This page explains the foundational ideas behind Synchro: how changes are captured, how data is partitioned, how clients stay in sync, and how conflicts are resolved.


Synchro captures data changes through PostgreSQL logical replication, not triggers. When your application writes to a synced table, PostgreSQL records the change in the Write-Ahead Log (WAL). A long-running Synchro consumer decodes these WAL events and writes structured entries into the sync_changelog.

graph LR
    A[App Write] --> B[PostgreSQL WAL]
    B --> C[Synchro Consumer]
    C --> D[sync_changelog]

Why not triggers?

WAL ReplicationTriggers
Transaction overheadZero — WAL is written regardlessTrigger function executes inside every write transaction
MaintenanceOne consumer processTrigger DDL on every synced table; must be recreated on schema changes
DecouplingConsumer can lag, restart, or crash without affecting the applicationTrigger failure can abort the application transaction
VisibilityCaptures all changes including those from migrations, backfills, and direct SQLOnly captures changes routed through the trigger

The consumer connects using PostgreSQL’s replication protocol (replication=database connection parameter) and subscribes to a named publication. It processes events in LSN order, persists its position for crash recovery, and sends standby heartbeats to prevent slot invalidation.

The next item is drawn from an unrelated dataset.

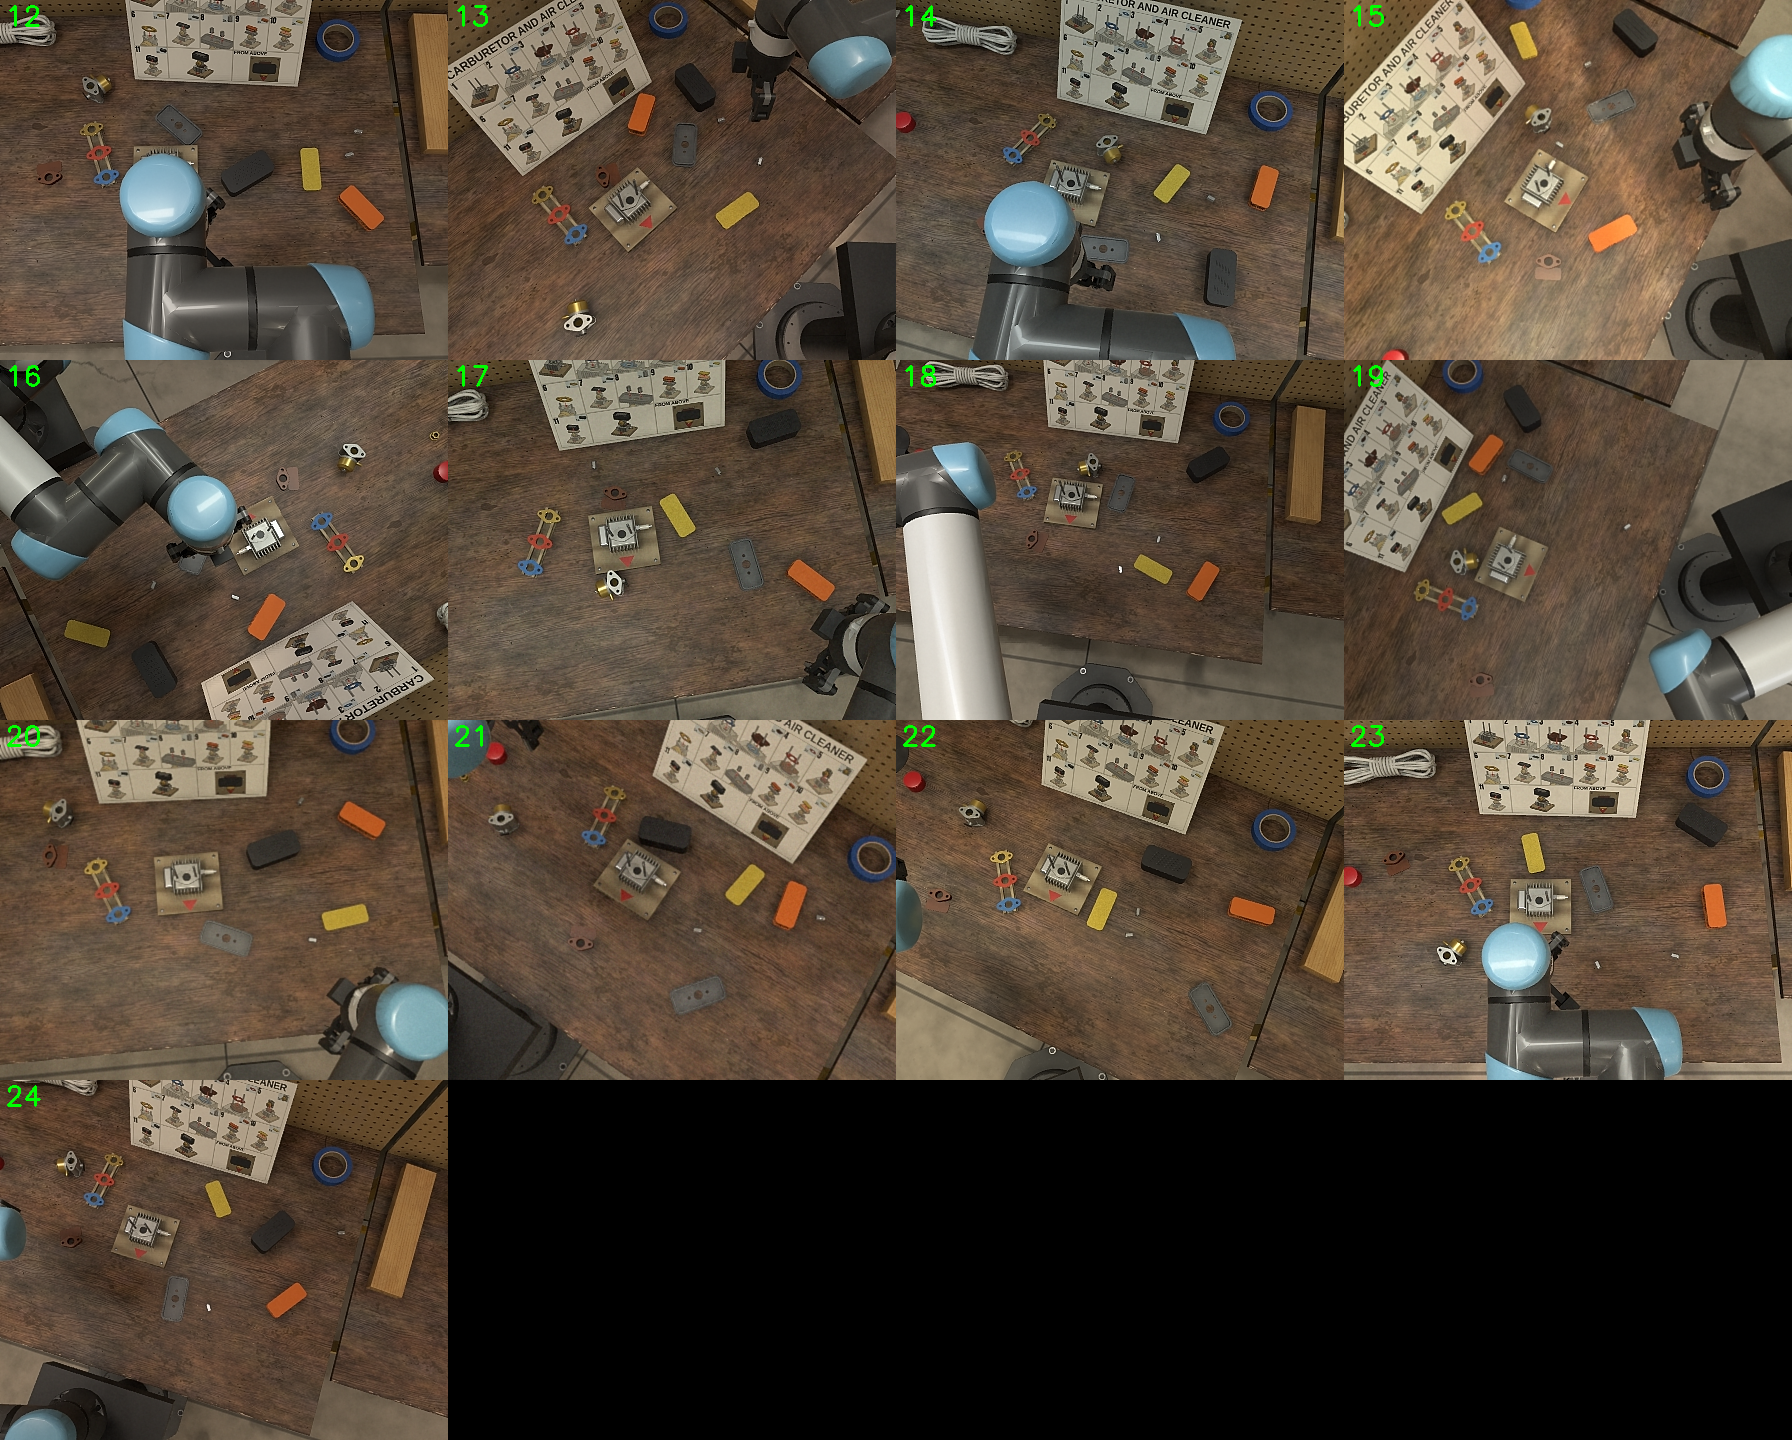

Every changelog entry is tagged with a bucket ID. Buckets are the unit of data partitioning — they determine which changes a client receives during pull.

When the WAL consumer processes a change, it calls the configured BucketAssigner to determine which bucket(s) the record belongs to.

The default JoinResolver uses the registry metadata:

  • Tables with an OwnerColumn — Bucket ID is user:<owner_column_value>. A task owned by user abc-123 goes into bucket user:abc-123.
  • Child tables (via ParentTable) — The resolver walks the parent chain up to the root table and uses the root’s owner column.
  • Tables without ownership — Records go into the global bucket, visible to all clients.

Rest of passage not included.